Gerçekten de Mayaları etkilediği gibi tüm dünyayı etkileyen önemli çevre sorunları vardır ve bunlardan belki de ilki toprağın bozulmasıdır. Yukarıda değinildiği gibi, sanayileşme sonrasında daha çok su ve hava kirliliği mevzuları gündemde olsa da, insanlığın binlerce yıllık esas problemi toprak yozlaşmasıdır. Çevre tarihçileri bu konuyla ilgili yeterli kaynağa çoğu zaman ulaşamazlar. Çünkü, bu tür meseleler dönemin iktidarlarından ziyade toprağın tasarrufuna sahip olan sıradan halkı ilgilendirmiştir. Bu sebeple resmi kaynaklara çoğu zaman geçmemişlerdir. Yine de toprağın yozlaşması, kirliliğin artması, erozyon, kuraklık, çölleşme...vb. toprağa bağlı büyük çevre sorunlarındandır. Bu çevre sorunlarını etkileyen başlıca faktörlerden birisi de hiç kuşkusuz iklimdir. Özellikle Küçük Buzul Çağı olarak adlandırılan dönemde meydana gelen iklimsel değişikliğin insanları ve çevreyi ne kadar etkilediği bilinmektedir. Bu etki kısa vadede kötü bir etkidir. Ancak insanlar değişen iklim koşullarına uyum sağlamayı öğrendiklerinde, yani uzun vadede, bu iklim krizleri baş edilebilir hale gelmektedir.
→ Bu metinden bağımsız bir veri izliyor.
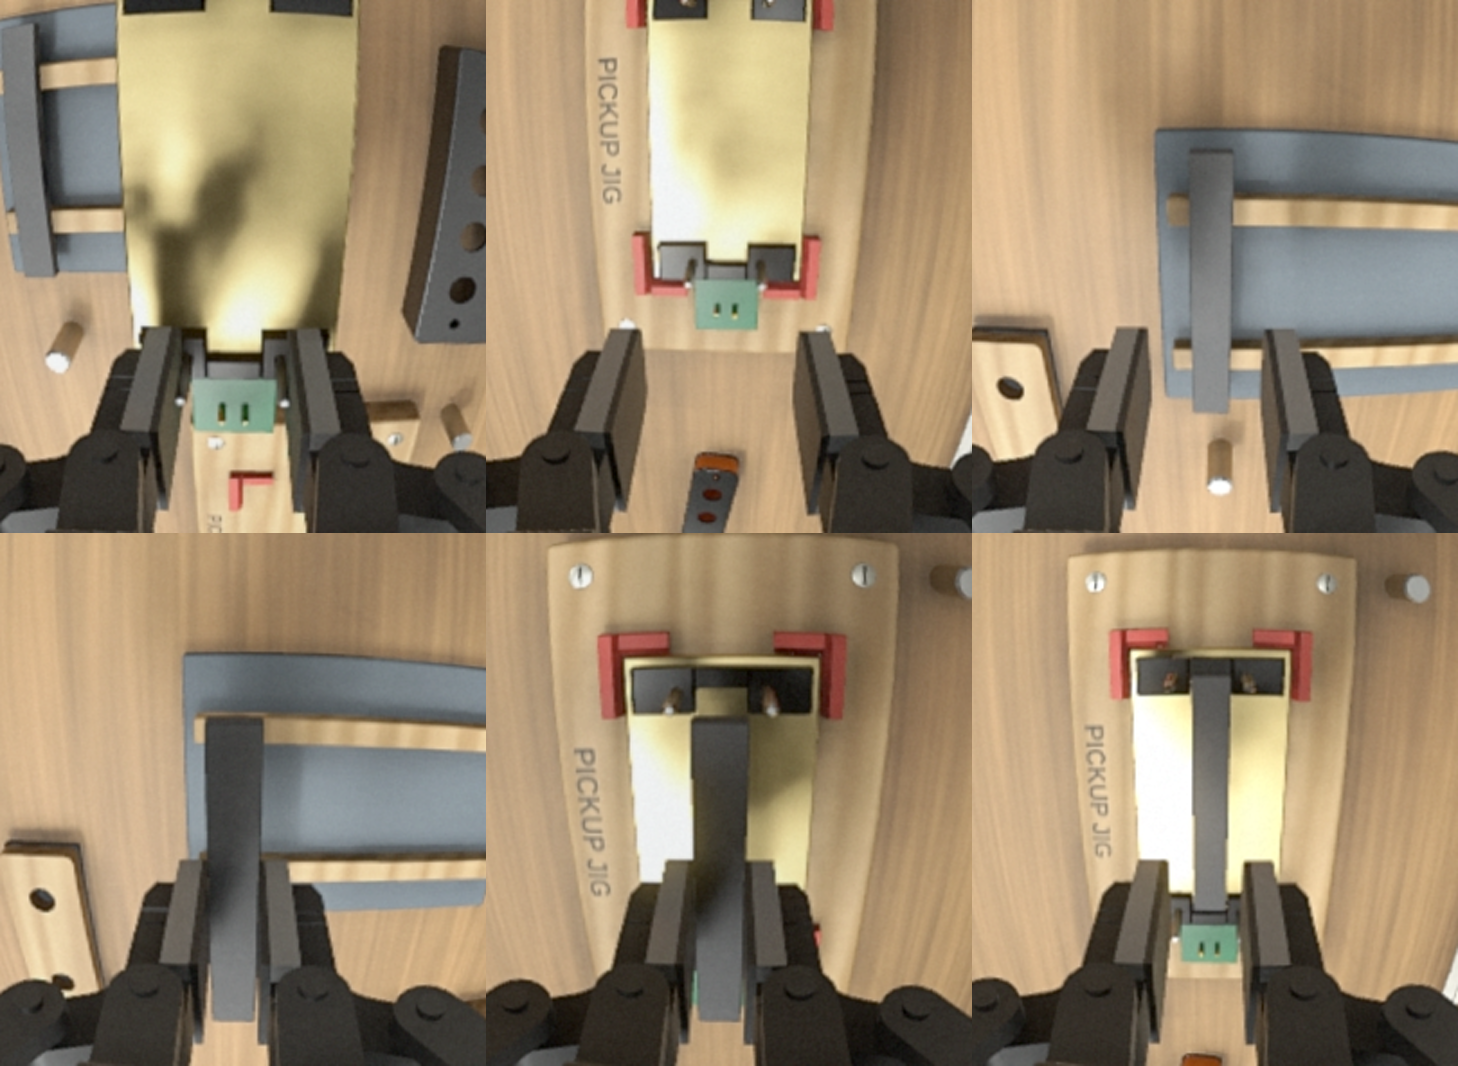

Örneğin Küçük Buzul Çağı döneminde Avrupalı köylüler çavdar ve yulaf gibi soğuk iklimde de yetişen malzemeleri ekmişler ve bu kötü iklim koşullarının, kendileri üzerindeki etkilerini hafifletmeyi başarmışlardır.
Joachim Radkau tarafından yazılan bu eser, başta da belirtildiği gibi çevre tarihi açısından oldukça önemli bir eserdir. Kitabın 59 sayfadan oluşan ilk birkaç bölümü bile çevre tarihinde farklı farklı konularda kaynak olarak kullanılabilir niteliktedir. Yazar bu kısa bölümde çevre tarihinden, çevre tarihçiliğinden, alanın zorluklarından, tabularından, çevre sorunlarından, çevre tarihinin sorunlarından ve genel olarak tarihçinin bu tür olaylara nasıl yaklaşması gerektiğinden bahsetmektedir. Tüm bu konuları belli başlı örneklerle açıklayarak argümanlarını sağlamlaştırmaktadır. Böylece gerçek çevre tarihçiliğinin nasıl olması gerektiğini ve çevre tarihinin bütüncül tarihin bir parçası olması için tarihçilerin hangi yollardan yürümesi gerektiğini de göstermeye çalışmaktadır.